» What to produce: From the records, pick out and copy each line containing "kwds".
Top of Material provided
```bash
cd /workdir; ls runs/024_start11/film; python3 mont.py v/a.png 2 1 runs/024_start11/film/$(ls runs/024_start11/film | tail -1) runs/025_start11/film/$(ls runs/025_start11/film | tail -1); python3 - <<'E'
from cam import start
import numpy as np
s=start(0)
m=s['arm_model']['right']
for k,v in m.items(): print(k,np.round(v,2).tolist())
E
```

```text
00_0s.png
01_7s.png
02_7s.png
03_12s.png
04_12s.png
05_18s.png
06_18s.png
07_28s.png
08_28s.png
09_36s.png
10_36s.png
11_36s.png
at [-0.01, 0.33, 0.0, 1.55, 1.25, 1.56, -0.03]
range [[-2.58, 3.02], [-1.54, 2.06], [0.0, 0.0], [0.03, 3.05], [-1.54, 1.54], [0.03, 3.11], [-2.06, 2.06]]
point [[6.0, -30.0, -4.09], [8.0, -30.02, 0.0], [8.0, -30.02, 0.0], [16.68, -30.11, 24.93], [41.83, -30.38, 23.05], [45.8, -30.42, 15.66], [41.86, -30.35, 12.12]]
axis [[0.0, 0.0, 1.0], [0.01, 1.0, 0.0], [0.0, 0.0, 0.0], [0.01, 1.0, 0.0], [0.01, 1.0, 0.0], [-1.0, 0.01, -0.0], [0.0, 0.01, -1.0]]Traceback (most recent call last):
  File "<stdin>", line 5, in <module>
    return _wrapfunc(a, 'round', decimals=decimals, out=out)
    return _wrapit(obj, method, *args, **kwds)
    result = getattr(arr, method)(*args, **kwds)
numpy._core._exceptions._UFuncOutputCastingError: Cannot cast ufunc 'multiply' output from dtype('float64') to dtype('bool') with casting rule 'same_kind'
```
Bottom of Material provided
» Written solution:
    return _wrapit(obj, method, *args, **kwds)
    result = getattr(arr, method)(*args, **kwds)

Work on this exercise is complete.